Motive and opportunity. . . We've seen this kind of thing in the past, where a few firms have owned sizable chunks, and a) the ability to manipulate exists because the stocks then become thinner, and b) the incentive to manipulate is there as well. I don't know this is happening, but I think down the road when the rules change, certain restrictions should be put on firms that own more than 10 percent of companies.

After all, the rules require other investors to file 13-D's once they get to approximately 5 percent ownership, and every subsequent purchase must be noted as it takes place. I don't see why these large mutual funds with these huge holdings should be exempt from rules that other folks have to abide by.
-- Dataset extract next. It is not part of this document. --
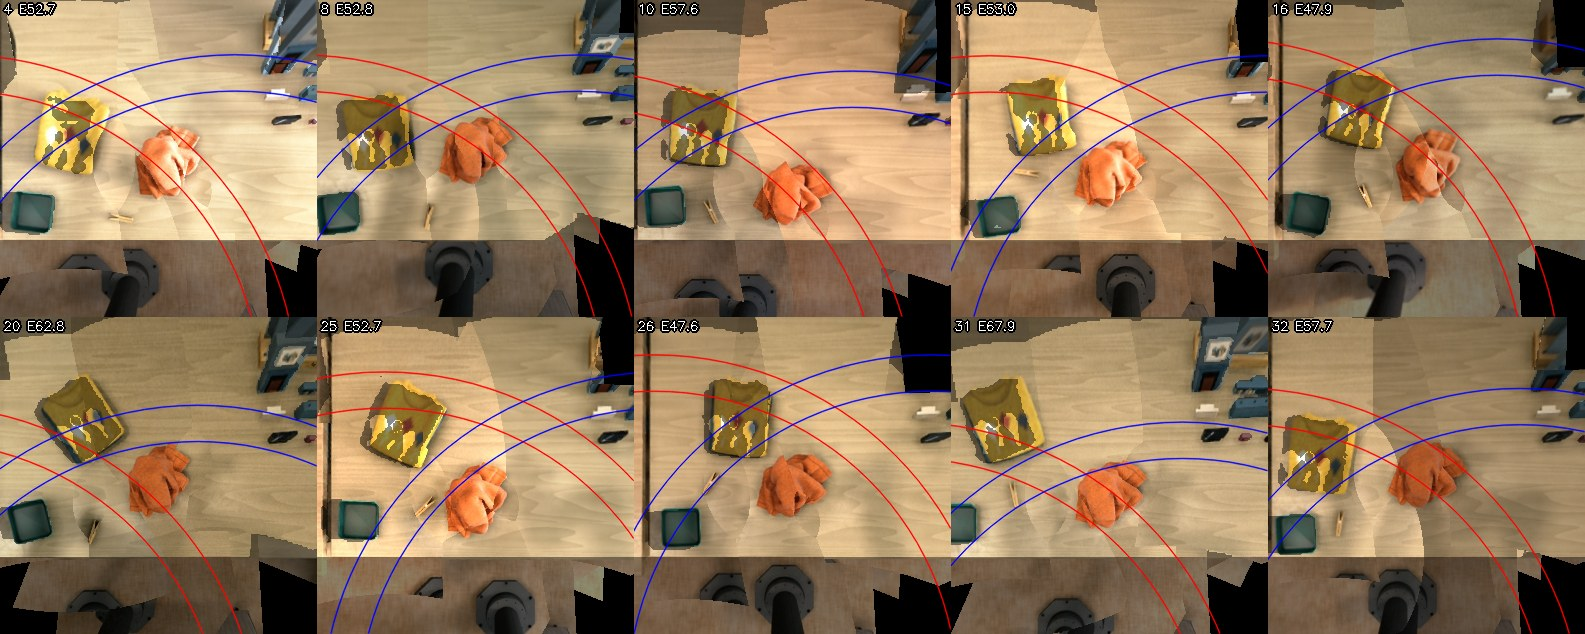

That may be a reason why it doesn't matter where Waldo is in the special case of Micron, because when you've got a couple firms that own so much, anything is possible."

It seems to me that Capital and Fidelity could just keep selling shares back and forth to each other at artificial prices. It would sure explain the absolutely ridiculous action and valuation given to a POS company. How do you see something like this getting unwound?